KUALA LUMPUR, July 16 — A major study often cited by pro-ivermectin proponents to treat Covid-19 was withdrawn yesterday over “ethical concerns”, following discoveries of potential data fabrication and plagiarism.
The Guardian reported that Jack Lawrence, a medical student in London, was among the first to uncover serious concerns about the preprint study, led by Dr Ahmed Elgazzar from Egypt’s Benha University, on the efficacy and safety of parasitic drug ivermectin in treating Covid-19. Ivermectin is often used to treat head lice.
Dr Elgazzar’s study — which was published on the Research Square website last November and subsequently pulled yesterday — claimed to be a randomised control trial and purported that hospitalised Covid-19 patients who “received ivermectin early reported substantial recovery” and there was a “a substantial improvement and reduction in mortality rate in ivermectin treated groups” by 90 per cent.
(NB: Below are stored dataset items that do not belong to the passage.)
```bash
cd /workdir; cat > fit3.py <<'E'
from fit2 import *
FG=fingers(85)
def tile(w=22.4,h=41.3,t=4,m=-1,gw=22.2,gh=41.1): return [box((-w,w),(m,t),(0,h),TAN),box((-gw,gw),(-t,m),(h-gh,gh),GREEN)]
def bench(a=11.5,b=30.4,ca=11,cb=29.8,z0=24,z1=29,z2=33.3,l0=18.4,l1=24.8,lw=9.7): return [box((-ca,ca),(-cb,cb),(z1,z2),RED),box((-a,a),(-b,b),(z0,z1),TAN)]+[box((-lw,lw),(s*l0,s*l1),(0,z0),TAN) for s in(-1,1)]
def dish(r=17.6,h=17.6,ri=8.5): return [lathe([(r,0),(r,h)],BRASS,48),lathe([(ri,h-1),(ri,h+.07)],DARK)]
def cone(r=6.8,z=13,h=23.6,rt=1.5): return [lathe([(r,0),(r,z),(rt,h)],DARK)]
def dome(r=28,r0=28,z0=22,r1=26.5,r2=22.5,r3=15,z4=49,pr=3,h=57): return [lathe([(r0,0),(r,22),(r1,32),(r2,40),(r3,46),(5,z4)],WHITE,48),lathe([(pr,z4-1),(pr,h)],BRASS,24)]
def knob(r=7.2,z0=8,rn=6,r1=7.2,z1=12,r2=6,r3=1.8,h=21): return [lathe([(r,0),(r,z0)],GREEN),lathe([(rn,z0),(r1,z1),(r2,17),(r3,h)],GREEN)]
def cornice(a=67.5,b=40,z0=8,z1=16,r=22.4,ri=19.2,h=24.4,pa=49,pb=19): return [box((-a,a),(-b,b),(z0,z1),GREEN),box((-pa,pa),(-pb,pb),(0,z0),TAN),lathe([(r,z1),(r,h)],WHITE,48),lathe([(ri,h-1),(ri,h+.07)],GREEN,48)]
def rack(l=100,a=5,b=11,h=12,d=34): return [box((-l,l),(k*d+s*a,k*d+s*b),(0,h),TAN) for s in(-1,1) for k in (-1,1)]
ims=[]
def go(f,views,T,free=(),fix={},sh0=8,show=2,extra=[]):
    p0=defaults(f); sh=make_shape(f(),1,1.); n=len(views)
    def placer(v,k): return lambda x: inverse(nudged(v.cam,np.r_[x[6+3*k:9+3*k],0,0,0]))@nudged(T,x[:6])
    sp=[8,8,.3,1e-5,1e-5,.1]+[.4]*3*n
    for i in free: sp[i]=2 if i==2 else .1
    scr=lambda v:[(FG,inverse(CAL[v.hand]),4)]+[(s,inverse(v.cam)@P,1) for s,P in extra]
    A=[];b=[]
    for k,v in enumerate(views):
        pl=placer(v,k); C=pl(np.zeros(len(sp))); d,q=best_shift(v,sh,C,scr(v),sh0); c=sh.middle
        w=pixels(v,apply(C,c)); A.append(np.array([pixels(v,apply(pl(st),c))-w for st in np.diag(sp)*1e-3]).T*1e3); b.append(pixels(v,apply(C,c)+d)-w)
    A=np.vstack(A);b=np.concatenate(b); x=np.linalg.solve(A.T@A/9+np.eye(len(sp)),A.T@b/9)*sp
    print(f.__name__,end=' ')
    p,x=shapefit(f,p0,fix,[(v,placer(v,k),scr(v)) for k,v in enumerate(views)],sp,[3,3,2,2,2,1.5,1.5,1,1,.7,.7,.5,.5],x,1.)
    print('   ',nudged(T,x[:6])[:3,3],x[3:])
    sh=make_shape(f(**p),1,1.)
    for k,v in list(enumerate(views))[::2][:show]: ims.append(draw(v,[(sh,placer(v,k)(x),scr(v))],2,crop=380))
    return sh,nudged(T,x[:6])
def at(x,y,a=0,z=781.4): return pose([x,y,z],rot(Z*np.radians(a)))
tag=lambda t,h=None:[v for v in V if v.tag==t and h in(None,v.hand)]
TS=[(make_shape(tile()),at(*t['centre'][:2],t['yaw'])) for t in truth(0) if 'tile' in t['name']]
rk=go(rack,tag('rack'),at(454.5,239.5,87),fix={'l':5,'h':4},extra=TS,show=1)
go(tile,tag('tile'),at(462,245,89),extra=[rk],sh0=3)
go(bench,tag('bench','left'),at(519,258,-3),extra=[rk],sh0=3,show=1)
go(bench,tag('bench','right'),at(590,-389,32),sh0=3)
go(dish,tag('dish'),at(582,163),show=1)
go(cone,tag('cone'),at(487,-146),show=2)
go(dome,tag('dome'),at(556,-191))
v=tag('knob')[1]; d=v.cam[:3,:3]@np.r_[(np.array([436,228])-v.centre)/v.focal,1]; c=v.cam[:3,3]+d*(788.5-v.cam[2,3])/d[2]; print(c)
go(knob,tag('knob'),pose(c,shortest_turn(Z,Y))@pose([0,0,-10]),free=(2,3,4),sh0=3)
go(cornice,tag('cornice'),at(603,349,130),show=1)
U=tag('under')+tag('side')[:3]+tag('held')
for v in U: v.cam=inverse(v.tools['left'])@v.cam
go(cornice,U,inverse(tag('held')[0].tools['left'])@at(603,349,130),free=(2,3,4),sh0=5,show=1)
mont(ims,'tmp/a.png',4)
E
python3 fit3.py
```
However, Lawrence found that the Elgazzar paper’s entire introduction section appeared to have been plagiarised from various sources. Common students’ plagiarism techniques seemed to have been used in the paper, such as by using synonyms or by changing one or two words, leading to “severe acute respiratory syndrome” — part of the full name of the Covid-19 virus, SARS-CoV-2 — being renamed as “extreme intense respiratory syndrome”.
“Another example is ‘The coronavirus has been a known pathogen in animals since the early 1970s’, which in Elgazzar et al.’s preprint becomes ‘Coronavirus has been a recognised pathogen in animals in early 1960s’,” Lawrence wrote.
More disturbingly, Lawrence found that raw data for the Elgazzar study apparently contradicted the study protocol on several occasions.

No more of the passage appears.